Satnam Narang, a Tenable analyst, has been analyzing social media for over a decade and discovered that scammers are having great success stealing TikTok's most viral videos and exploiting them on YouTube Shorts to get viewers to click on a variety of sites and links. Narang examined 50 distinct YouTube channels and discovered that, as of December, they had accumulated 3.2 billion views across at least 38,293 videos stolen from TikTok creators.
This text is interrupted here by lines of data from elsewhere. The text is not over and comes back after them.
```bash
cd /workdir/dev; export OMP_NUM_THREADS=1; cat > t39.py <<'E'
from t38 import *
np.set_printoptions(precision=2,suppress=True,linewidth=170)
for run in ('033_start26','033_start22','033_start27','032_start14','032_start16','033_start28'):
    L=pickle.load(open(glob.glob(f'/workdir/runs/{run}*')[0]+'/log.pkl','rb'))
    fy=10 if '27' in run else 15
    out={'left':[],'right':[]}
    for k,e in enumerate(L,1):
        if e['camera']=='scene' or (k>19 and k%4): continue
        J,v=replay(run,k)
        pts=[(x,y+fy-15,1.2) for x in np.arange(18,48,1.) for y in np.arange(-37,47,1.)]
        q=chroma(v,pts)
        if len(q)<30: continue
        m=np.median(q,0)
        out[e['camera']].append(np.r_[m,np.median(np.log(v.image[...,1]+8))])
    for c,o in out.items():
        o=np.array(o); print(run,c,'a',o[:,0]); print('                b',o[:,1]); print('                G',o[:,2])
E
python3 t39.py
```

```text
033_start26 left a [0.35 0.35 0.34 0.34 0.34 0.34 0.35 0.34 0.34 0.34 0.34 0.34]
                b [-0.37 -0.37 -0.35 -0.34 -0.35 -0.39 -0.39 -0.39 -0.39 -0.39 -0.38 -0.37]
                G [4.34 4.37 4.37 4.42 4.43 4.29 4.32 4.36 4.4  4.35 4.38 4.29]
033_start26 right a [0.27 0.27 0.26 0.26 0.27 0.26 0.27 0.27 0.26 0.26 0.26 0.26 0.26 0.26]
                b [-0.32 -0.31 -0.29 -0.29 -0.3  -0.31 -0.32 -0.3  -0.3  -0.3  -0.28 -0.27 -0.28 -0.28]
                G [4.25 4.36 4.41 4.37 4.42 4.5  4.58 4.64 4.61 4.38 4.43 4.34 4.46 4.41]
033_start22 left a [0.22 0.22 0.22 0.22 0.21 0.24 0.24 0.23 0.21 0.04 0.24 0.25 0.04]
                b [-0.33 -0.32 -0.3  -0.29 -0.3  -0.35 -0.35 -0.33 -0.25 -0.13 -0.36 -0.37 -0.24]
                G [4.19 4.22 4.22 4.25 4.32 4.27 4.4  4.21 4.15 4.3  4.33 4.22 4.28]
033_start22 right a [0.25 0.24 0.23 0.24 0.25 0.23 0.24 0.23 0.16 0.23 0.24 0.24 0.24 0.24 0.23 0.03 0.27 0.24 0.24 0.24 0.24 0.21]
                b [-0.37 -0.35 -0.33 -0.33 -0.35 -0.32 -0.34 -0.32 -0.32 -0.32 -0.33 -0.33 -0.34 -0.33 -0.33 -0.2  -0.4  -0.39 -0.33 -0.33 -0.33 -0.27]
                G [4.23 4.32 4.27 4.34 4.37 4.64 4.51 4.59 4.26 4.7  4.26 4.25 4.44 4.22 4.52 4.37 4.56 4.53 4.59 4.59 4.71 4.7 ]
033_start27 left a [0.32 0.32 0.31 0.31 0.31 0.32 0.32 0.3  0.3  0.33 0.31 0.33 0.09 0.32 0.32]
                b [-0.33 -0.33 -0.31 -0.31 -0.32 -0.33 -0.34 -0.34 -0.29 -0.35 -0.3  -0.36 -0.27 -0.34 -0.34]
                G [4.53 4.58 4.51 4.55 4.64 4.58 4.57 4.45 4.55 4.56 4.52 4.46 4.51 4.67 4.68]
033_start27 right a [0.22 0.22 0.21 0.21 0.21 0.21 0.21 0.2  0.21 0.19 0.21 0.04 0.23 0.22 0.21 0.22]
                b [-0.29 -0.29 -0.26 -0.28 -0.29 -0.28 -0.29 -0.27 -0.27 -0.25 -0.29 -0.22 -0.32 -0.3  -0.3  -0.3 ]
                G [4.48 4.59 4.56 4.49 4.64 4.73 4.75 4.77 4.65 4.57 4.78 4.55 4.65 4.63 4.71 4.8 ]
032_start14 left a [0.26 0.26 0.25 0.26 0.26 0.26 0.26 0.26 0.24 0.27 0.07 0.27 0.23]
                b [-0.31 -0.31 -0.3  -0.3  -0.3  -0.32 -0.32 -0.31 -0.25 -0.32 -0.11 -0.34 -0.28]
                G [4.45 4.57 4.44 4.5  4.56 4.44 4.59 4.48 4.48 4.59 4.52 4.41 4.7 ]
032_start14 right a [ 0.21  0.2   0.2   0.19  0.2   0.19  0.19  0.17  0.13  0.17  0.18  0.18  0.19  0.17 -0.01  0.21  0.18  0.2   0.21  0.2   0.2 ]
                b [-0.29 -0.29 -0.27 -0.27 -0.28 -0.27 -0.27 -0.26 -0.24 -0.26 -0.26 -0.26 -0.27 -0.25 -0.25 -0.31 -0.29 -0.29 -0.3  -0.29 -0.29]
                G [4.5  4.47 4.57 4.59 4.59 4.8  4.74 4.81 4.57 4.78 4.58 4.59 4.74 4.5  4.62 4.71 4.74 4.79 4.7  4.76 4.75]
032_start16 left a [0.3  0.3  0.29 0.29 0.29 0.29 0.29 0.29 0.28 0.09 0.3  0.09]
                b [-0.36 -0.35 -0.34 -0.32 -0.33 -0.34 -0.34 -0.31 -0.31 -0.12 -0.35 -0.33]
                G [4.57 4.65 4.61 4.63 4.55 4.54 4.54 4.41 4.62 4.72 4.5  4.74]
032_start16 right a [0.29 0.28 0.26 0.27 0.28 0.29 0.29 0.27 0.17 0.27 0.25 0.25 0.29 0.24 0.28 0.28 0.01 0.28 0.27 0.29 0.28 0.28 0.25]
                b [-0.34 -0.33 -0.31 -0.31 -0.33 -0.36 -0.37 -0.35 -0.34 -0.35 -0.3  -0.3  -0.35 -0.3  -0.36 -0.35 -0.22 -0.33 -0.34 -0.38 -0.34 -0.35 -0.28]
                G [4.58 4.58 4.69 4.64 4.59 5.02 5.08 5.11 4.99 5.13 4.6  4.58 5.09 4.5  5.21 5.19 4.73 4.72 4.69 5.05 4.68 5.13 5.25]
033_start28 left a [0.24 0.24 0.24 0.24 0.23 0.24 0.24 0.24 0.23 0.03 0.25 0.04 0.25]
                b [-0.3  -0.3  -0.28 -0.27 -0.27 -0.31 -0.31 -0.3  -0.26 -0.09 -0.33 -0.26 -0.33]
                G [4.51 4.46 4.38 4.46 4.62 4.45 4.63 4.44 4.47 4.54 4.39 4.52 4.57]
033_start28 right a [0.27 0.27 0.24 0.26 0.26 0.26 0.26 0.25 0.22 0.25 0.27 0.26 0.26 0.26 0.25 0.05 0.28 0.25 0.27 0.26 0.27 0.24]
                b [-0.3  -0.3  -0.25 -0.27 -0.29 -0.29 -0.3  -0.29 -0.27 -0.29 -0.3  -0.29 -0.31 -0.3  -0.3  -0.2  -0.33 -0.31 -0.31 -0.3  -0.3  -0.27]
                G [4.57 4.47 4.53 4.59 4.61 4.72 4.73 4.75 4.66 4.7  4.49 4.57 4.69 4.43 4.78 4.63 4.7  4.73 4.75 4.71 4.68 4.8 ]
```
He stated that the YouTube channels had over 3 million subscribers. 

The most common type of fraud Narang discovered was the use of extremely popular TikTok videos, especially challenges showing gorgeous women, to serve links to adult dating sites that run affiliate programmes that pay for clicks.

These websites pay affiliates on a cost per action (CPA) or cost per lead (CPL) basis to incentivize them. Scammers, on the other hand, have started taking advantage of these affiliate offers to gain cash by duping users of social media networks. Scammers only need to persuade consumers to visit these adult dating websites and sign up with an email address, whether valid or not. When a visitor to an adult dating website becomes a registered user, the fraudster is able to get anywhere from $2–$4 for the successful CPL conversion. 

“While adult-dating scams proliferate across many platforms, the introduction of YouTube Shorts, with its enormous potential reach and built-in audience, is fertile ground that will only serve to help these scams become even more widespread,” Narang explained. “This trend is alarming because of how successful these tactics have become so quickly on YouTube Shorts, based on the volume of video views and subscribers on these fake channels promoting stolen content.” 

Viewers of YouTube Shorts were also offered advertisements with viral TikTok exercise videos for trending products, such as the pants dubbed "the leggings" on social media. The famous leggings, with a seam across the back to improve even the flattest posterior, were being offered on YouTube Shorts at a markup by scammers expecting the new breed of customers wouldn't notice the padded price, Narang discovered.